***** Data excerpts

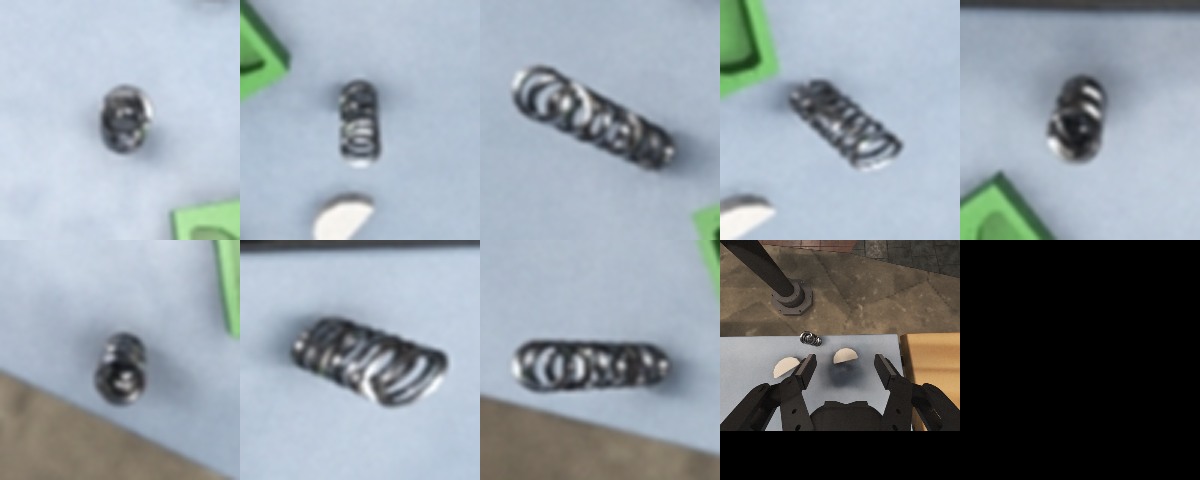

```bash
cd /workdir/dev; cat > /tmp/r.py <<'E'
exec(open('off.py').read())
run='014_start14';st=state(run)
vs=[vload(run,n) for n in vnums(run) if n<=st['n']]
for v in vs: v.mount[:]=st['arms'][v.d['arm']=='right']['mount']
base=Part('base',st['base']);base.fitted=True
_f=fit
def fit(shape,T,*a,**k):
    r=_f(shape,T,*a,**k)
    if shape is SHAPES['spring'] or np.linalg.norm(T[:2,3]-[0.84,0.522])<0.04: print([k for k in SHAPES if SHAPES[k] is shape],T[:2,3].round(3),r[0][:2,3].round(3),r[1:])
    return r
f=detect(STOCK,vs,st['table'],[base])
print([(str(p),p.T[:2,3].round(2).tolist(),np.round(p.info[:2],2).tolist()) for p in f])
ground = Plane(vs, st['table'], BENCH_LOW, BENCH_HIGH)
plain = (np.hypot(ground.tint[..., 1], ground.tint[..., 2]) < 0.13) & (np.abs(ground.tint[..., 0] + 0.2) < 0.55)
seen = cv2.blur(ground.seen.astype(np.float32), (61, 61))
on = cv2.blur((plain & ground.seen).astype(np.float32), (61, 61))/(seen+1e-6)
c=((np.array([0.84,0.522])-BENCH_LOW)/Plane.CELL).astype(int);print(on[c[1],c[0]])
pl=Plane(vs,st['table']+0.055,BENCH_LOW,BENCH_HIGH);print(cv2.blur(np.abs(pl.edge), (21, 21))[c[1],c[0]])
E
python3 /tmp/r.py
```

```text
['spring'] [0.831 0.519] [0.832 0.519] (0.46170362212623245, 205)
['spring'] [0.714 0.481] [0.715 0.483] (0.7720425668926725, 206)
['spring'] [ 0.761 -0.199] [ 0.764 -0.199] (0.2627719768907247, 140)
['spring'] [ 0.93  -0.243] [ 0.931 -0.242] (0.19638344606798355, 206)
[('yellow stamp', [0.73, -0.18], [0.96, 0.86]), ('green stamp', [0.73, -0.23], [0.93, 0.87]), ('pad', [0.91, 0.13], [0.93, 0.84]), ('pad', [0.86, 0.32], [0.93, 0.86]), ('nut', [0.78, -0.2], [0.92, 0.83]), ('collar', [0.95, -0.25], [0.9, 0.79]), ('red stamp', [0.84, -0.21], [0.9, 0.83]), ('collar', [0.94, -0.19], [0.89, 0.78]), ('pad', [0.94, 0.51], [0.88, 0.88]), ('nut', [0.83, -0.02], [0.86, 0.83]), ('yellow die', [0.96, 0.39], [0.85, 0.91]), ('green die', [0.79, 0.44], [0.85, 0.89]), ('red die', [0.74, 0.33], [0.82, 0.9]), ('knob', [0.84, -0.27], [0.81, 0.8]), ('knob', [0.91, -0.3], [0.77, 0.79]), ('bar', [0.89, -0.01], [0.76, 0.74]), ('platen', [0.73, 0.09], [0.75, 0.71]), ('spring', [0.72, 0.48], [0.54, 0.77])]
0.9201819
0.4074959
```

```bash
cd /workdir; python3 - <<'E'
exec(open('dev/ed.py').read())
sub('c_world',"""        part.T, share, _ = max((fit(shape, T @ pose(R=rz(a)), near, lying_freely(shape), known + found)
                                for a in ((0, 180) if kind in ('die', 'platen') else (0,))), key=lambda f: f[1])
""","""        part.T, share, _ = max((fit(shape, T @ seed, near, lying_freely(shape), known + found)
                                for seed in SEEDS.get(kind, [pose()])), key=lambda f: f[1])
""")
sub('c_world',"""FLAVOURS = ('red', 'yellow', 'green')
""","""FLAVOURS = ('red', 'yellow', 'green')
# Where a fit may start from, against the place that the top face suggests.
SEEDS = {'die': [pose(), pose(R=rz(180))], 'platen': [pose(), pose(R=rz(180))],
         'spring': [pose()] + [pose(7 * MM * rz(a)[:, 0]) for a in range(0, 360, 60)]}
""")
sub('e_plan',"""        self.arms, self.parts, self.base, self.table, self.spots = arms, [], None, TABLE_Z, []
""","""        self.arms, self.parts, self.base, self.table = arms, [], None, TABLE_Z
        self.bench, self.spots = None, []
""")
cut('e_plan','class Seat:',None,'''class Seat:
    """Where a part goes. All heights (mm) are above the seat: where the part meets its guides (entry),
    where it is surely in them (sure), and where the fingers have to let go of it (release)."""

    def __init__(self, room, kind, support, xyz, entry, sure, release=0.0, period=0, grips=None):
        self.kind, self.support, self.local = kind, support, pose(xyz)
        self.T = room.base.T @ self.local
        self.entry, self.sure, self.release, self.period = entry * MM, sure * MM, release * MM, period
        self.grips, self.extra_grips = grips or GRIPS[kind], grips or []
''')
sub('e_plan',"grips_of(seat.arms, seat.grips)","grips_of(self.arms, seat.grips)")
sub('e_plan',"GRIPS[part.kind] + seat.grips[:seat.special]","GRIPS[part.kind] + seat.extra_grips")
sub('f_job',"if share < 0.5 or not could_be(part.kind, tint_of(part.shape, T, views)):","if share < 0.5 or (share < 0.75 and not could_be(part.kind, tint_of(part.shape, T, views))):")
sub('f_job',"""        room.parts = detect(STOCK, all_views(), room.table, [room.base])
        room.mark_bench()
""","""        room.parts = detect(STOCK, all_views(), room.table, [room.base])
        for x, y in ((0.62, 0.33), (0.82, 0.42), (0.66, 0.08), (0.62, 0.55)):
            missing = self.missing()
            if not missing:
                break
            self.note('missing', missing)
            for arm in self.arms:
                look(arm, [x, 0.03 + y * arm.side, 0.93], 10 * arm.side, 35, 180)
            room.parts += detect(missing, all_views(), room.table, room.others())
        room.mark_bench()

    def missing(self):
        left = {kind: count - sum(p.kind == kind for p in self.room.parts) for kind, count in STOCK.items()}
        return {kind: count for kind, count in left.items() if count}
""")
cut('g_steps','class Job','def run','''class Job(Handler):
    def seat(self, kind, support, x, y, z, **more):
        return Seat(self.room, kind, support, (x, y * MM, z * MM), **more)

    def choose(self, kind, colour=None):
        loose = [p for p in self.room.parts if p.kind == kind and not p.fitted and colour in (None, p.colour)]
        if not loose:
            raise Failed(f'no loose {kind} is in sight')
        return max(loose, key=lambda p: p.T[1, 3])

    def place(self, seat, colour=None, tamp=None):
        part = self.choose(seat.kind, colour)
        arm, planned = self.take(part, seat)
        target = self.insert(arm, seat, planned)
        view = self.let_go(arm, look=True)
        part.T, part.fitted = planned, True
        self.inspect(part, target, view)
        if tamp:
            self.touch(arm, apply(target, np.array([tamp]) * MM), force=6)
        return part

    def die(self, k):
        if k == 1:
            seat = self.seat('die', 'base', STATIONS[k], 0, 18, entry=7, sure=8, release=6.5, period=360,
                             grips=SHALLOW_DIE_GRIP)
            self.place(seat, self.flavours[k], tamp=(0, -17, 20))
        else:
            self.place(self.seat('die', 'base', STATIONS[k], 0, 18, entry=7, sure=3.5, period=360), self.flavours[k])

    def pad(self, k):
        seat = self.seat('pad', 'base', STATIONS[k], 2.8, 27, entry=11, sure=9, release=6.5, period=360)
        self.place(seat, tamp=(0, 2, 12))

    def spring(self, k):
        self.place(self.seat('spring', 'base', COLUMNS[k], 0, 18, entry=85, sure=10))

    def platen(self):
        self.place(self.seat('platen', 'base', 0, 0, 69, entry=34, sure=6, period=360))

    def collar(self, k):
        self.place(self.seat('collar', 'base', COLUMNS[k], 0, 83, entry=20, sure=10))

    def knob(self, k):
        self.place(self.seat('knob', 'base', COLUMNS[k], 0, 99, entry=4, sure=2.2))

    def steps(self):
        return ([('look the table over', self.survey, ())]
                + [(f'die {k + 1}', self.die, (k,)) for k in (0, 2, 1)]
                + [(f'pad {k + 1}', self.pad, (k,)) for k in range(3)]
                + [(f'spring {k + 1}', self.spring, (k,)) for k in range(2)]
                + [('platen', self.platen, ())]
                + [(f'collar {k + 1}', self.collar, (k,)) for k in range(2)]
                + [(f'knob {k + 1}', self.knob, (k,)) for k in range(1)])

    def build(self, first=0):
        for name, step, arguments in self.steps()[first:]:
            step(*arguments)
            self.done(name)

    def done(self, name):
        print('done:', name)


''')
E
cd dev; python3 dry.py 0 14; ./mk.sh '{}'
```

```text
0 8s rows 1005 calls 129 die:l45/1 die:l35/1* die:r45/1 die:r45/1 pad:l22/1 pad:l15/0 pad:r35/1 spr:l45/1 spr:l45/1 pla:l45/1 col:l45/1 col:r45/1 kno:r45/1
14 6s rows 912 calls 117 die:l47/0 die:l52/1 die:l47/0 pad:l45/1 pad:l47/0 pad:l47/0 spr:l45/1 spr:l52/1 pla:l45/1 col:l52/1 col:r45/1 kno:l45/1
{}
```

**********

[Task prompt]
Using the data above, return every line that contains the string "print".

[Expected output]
    if shape is SHAPES['spring'] or np.linalg.norm(T[:2,3]-[0.84,0.522])<0.04: print([k for k in SHAPES if SHAPES[k] is shape],T[:2,3].round(3),r[0][:2,3].round(3),r[1:])
print([(str(p),p.T[:2,3].round(2).tolist(),np.round(p.info[:2],2).tolist()) for p in f])
c=((np.array([0.84,0.522])-BENCH_LOW)/Plane.CELL).astype(int);print(on[c[1],c[0]])
pl=Plane(vs,st['table']+0.055,BENCH_LOW,BENCH_HIGH);print(cv2.blur(np.abs(pl.edge), (21, 21))[c[1],c[0]])
        print('done:', name)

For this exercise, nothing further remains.